2. Once you have a big picture view of what you want to do with virtualization then consider that you’re still probably missing a few things that you will learn along the way. Just look at these challenges as growing pains, and unavoidable. Virtualization dynamically changes as the environments grow and upgrade. First there’s the experimental ESX or free ESXi, Hyper-V and XenServer host that gets you started. Then when the experimental host(s) get filled up there’s the small farm of host servers that get landed when you actually start purchasing new hardware and the full infrastructure licenses. Beware! of the “wow we can virtualize everything” period that happens from 50 – 200 virtual servers. At this point everything seems to work fine because you haven’t saturated your SAN I/O, or host memory and CPUs. But then there’s that point that happens at VM number 201 (201 is a relative number, it could be more or less depending on a number of factors) where panic is unavoidable if you haven’t prepared properly. That’s why you need to read the rest of this post.

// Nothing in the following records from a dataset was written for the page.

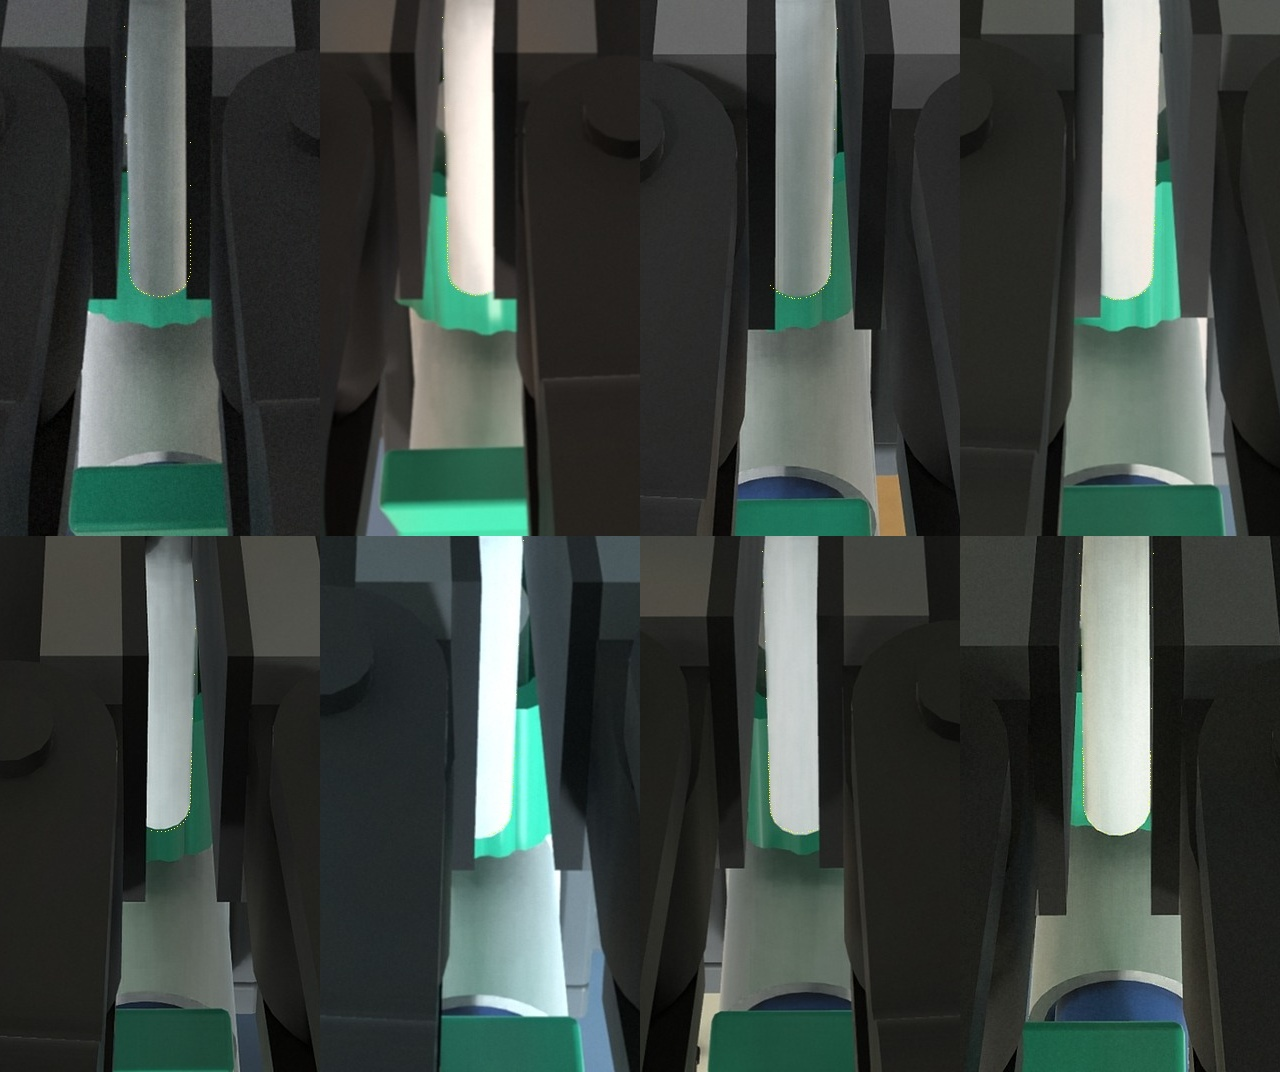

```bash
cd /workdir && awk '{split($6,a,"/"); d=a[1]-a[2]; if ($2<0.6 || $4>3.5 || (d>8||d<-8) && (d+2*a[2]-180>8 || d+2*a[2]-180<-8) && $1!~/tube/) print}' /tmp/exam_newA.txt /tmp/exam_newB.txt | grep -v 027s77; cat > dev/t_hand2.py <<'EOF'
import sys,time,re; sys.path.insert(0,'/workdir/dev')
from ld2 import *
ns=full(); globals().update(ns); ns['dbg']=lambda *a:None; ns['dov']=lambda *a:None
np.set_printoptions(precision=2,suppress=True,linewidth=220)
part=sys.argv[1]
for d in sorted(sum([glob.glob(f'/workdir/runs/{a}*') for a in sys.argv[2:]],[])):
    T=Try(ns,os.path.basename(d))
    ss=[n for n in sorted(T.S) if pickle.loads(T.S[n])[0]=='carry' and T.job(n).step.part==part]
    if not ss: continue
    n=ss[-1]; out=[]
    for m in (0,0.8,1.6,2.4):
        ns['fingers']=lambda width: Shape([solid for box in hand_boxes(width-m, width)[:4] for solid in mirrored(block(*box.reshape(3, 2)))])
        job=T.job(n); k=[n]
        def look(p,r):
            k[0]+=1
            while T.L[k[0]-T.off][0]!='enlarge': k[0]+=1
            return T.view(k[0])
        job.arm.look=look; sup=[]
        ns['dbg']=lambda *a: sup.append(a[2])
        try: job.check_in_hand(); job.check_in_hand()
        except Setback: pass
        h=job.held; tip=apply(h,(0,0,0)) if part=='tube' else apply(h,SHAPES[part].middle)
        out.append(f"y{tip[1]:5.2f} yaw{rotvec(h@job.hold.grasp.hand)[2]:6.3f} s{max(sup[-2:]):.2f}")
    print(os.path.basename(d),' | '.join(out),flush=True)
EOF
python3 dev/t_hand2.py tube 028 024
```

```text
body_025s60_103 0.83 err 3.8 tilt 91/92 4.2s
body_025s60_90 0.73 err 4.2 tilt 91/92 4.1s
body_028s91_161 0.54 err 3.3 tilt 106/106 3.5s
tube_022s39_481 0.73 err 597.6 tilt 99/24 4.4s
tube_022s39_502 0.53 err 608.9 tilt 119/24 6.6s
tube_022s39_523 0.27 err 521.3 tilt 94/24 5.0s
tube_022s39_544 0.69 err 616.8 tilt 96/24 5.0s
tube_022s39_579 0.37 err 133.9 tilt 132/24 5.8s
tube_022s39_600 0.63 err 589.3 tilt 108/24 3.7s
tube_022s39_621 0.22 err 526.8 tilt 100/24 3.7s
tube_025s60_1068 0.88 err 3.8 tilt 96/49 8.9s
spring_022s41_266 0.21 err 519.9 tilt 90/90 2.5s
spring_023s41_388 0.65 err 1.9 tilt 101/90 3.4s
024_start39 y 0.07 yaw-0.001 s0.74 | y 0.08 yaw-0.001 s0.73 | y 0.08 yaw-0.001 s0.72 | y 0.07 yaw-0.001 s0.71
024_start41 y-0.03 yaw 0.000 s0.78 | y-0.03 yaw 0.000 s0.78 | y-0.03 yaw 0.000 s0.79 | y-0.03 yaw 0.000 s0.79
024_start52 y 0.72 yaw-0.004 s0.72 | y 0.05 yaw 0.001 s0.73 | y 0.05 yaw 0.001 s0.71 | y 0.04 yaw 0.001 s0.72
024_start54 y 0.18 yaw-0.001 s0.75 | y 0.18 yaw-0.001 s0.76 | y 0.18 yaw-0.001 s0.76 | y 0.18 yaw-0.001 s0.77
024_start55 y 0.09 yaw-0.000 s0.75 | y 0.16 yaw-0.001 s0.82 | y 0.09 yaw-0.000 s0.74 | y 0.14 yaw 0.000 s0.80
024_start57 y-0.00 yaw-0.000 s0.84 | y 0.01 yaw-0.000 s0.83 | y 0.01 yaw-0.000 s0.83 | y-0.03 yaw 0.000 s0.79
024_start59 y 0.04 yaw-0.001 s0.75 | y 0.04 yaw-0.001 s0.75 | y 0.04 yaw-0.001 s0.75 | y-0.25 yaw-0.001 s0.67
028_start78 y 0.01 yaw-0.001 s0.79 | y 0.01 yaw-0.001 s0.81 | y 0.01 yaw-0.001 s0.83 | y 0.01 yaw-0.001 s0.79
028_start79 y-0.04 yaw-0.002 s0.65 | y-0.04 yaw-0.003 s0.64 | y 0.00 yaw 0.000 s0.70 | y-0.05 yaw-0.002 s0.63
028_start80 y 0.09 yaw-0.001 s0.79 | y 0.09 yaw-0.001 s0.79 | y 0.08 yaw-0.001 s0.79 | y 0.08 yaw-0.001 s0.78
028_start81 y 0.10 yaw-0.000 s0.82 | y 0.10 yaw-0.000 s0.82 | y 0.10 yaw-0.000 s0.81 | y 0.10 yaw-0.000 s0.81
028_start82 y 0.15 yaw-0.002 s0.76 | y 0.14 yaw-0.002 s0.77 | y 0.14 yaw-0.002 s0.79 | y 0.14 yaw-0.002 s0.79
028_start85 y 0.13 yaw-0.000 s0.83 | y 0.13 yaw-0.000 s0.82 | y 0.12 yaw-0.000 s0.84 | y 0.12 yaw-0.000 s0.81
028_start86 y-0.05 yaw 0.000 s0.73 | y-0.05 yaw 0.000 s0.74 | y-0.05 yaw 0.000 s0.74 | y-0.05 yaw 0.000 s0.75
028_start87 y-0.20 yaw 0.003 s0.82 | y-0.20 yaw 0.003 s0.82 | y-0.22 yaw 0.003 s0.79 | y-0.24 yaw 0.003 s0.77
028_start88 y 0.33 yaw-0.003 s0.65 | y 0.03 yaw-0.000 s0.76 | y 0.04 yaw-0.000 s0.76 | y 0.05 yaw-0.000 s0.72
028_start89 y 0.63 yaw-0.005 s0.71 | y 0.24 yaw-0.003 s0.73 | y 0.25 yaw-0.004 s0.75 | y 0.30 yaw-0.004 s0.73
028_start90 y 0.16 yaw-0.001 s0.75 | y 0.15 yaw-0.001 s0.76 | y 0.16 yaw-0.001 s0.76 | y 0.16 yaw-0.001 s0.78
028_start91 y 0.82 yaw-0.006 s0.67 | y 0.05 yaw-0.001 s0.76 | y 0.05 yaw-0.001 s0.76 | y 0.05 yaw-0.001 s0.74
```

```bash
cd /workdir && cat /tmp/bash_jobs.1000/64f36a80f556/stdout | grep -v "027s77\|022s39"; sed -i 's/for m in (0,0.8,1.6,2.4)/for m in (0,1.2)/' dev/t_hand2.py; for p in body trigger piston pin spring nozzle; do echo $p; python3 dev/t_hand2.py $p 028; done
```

3. Now that consideration 1 and 2 are out of the way, which are mainly to make IT managers think, I’ll get to the good stuff. Have a backup strategy in the beginning that is made for backing up the VM images. Don’t rely on your legacy backup software for physical servers. Yes NetBackup or whatever can still do agent backups of files of a VM, this is a no brainer. However, how are you going to do a full system restore? Unless it’s just data, 5 hours after your backup administrator begins the system restore he is still going to be trying to solve this riddle. You want a good solution that makes an image backup. Solutions: VCB, vRanger Pro, Veeam Backup, Avamar. These are all specific backup tools for virtualization. Avamar can work on any type of virtual environment including Sun containers.
4. Know your storage limits. Capacity is just one part of the storage requirement. The other part is I/O or OIPS (Input/Output Per Second). VMs have different I/O needs. One hungry database or SharePoint VM on a LUN that shares it’s disk parity with multiple LUNs can cause performance problem across all the LUNs in the disk parity group. The best way I have found to avoid this is to design your storage with the biggest I/O pool available. I/O begins at the disk and 15K disks have roughly 200 IOPS where 10K disks have 150 IOPS (SATA have 30 – 50 IOPS). Do the math, which is better? After capacity and I/O is considered, then there is the pathing, which needs to be manually configure to split I/O down multiple paths to the SAN/NAS cache. I’ve seen million dollar equipment brought to its knees because this stuff was overlooked. It’s usually not the equipment (HP, NetApp, EMC) that is causing the problem, its configuration. Whether you plan to use FC, NFS or iSCSI, this is important for your storage administrator to consider. Otherwise, you will be playing VM storage Tetris and I guarantee you will lose.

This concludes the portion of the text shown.